First post, by Epirean
So I picked up two Compaq Presario systems and a crate full with retro stuff. I already have my ultimate retro gaming pc (Pentium 3 with Voodoo 4500) but spare parts are always great to have, so why not pick those Compaqs up. One of them was just an ordinairy Pentium 3 Presario, nothing special. The other one seemed like an ordinairy Pentium 1 system, but after inspection, I saw how special it was and decided to clean it up completely and keep it for myself.
It is a Compaq Presario 4122 pizza box system, with a Pentium 150 mhz CPU and 16 MB memory. However, it comes with an onboard S3 Virge graphics card that has expandable memory (it has 2 MB right now), and a built in ESS1888 soundcard with Soundblaster emulation, AND a Wavetable slot right on the motherboard! It also has 2 USB ports, which are not very common on Pentium 1 systems in my experience. I can also change the CPU speed to something below 100 mhz through jumpers on the board easily, which is awesome for some DOS games I have. What I also really love, is the Windows 3.1 style BIOS the system comes with, with a working mouse driver built in, so you can easily adjust the addresses of the soundcard for example. It also came with a Quantum Bigfoot 5.25 inch HDD which still works, although I disconnected it and built in a CF to IDE drive.
Also a curious detail, the pc has a official Compaq sticker with the serial number on the bottom, that also contains the logo of the Ministry of Transport of my country. Pretty cool! Compaq probably produced these units specifically for the government I think? It was loaded with a clean Windows 98 first edition installation, but it was really very slow. Right now I am in the progress of turning it into a Dos 6.22 machine, to check how the soundcard sounds in DOS games compared to my very noisy Soundblaster 16 and my very quiet Aztech Galaxy Soundblaster Pro 2.0 clone. I also understand that the S3 Virge is a 3D accelerator, is that right? I will look for games that support it soon.

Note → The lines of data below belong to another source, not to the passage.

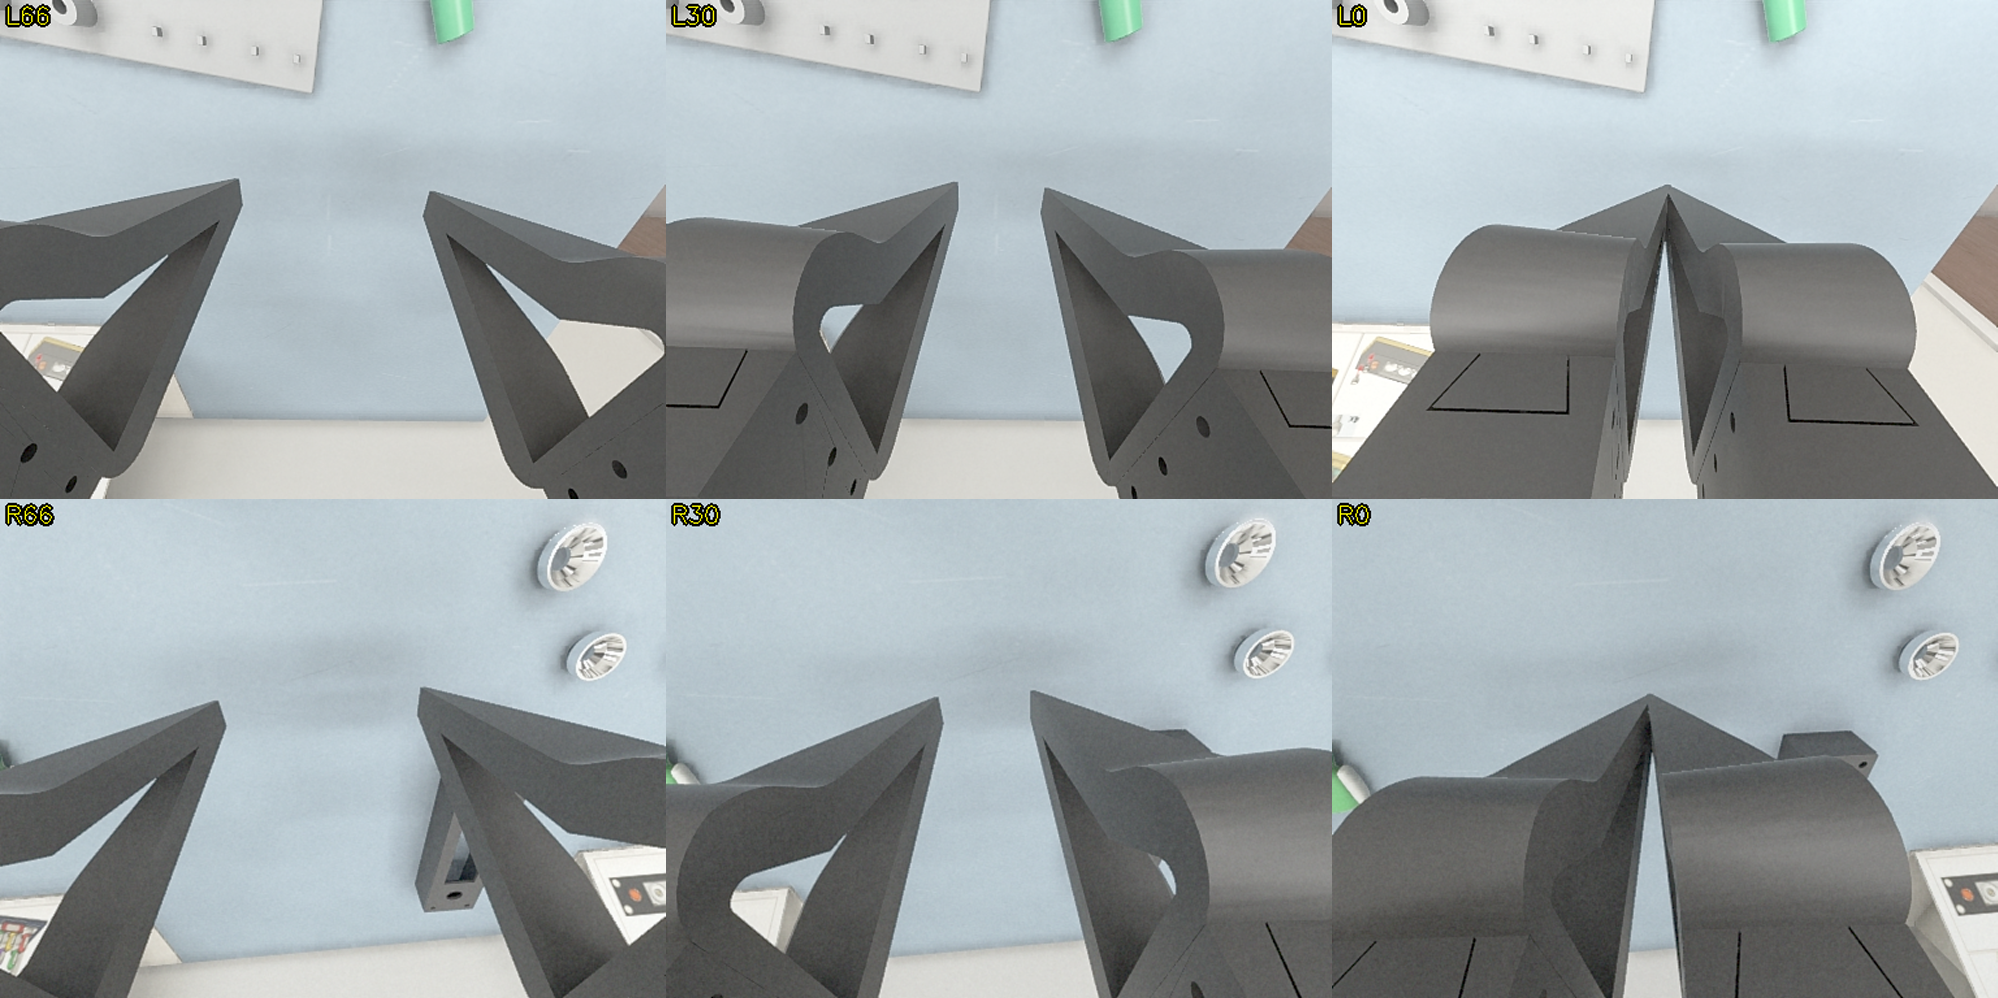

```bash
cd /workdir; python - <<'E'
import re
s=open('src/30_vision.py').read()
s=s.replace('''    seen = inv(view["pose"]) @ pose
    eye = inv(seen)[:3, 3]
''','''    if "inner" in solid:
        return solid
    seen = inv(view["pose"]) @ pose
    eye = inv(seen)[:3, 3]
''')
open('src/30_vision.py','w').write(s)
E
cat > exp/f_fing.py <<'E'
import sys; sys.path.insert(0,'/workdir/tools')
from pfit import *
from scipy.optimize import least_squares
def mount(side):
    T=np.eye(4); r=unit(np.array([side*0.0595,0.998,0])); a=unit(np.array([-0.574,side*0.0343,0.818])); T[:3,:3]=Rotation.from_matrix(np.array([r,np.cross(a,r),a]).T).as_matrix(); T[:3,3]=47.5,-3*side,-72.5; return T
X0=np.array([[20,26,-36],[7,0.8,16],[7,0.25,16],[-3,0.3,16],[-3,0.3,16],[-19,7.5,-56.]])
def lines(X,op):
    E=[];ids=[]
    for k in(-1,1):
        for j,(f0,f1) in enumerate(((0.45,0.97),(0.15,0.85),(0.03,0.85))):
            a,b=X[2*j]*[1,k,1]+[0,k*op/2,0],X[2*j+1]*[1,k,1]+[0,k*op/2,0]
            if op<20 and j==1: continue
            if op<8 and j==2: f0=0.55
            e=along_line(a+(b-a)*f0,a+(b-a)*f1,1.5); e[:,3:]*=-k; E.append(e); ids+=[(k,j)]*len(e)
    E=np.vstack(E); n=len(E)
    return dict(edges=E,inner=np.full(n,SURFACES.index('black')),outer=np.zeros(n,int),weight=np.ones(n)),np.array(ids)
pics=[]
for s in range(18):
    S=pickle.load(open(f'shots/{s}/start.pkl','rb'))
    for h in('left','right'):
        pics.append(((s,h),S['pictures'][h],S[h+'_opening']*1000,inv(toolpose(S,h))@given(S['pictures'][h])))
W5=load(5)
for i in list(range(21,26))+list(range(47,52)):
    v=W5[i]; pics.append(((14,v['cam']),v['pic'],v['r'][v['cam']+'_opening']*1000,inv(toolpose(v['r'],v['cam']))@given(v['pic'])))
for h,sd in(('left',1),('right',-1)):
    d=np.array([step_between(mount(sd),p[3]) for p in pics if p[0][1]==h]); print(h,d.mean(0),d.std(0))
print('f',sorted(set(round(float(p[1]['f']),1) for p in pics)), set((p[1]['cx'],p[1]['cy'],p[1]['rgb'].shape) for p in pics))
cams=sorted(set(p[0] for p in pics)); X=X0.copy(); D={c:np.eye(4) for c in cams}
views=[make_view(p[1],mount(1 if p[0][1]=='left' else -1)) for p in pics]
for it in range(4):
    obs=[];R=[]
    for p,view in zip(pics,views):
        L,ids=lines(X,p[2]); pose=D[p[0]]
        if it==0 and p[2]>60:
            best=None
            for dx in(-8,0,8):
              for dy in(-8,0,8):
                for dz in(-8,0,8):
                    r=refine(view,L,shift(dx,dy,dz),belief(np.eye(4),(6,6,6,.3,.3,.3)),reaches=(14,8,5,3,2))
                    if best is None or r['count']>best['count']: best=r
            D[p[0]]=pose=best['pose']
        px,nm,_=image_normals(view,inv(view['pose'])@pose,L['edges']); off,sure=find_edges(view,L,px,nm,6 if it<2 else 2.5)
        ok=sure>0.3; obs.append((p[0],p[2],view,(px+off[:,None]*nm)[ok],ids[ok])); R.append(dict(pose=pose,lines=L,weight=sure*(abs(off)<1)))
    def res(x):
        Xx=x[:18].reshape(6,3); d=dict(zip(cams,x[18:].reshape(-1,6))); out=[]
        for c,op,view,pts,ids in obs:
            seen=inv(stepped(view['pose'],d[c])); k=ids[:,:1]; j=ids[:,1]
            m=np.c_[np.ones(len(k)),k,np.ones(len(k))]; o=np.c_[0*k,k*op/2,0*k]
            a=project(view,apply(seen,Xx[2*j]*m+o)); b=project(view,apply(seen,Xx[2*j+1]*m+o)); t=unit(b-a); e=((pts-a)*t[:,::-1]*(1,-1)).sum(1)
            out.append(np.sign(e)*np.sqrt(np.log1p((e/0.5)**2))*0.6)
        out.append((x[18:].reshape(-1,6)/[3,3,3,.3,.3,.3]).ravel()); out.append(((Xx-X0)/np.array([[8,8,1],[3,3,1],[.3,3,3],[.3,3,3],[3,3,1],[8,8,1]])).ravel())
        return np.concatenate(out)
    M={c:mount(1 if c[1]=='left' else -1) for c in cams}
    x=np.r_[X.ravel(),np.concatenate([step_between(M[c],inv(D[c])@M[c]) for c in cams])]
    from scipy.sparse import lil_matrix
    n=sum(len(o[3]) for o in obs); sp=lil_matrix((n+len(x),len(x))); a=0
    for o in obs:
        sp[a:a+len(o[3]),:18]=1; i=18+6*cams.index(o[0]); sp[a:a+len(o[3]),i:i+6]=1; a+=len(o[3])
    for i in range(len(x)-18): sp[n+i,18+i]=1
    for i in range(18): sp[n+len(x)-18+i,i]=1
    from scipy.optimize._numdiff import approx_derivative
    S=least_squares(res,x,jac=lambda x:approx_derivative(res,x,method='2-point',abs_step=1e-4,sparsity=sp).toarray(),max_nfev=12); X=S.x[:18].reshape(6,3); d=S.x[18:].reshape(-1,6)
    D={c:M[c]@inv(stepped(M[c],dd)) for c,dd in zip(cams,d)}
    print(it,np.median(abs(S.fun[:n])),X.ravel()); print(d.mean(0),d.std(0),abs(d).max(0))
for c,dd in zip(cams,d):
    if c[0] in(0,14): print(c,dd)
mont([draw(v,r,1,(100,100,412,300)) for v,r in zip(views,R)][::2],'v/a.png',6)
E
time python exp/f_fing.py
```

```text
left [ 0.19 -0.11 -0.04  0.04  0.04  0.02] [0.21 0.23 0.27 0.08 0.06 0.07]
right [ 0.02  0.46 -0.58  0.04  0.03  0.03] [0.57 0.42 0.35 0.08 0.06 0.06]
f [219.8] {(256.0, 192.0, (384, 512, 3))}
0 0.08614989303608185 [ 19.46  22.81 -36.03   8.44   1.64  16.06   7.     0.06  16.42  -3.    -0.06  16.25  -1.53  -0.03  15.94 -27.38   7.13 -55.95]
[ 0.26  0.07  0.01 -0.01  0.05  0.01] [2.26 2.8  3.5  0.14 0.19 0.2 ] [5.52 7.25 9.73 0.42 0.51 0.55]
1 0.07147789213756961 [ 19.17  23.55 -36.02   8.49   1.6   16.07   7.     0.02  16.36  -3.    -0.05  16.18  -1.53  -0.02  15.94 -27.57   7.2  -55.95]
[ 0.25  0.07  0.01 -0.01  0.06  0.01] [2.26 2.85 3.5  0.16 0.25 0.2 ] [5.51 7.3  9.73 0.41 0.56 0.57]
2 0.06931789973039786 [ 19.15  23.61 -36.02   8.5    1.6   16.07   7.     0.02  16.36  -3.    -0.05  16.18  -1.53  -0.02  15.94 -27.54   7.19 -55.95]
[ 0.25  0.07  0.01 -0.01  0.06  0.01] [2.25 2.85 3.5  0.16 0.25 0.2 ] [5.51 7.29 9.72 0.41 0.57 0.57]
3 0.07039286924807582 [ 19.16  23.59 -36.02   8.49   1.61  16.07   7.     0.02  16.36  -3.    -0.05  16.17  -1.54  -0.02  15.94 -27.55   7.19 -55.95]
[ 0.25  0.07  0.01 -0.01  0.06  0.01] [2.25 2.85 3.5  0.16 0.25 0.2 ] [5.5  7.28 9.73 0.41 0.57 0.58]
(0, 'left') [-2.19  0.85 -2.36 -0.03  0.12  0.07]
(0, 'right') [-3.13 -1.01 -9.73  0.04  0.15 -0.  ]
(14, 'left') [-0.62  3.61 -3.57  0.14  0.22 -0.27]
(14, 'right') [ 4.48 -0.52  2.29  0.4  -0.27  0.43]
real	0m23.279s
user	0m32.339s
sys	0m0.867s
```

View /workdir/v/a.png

I really love this machine, it is almost the perfect DOS machine for me, it just lacks a Voodoo graphics card (I love old Glide games), and the CMOS battery is I think soldered on, I am not sure, I wasn't able to get it moving, and the rest is just perfect. See attachments for some photos.
PS. It was a pain in the *ss to find the correct Diagnostics disks for the system, in order to restore the cool graphical BIOS partition on the machine (the BIOS is installed on the first 6 MB of the primary master drive). Is there a way to upload them to Vogons with the proper instructions on how to create the partition?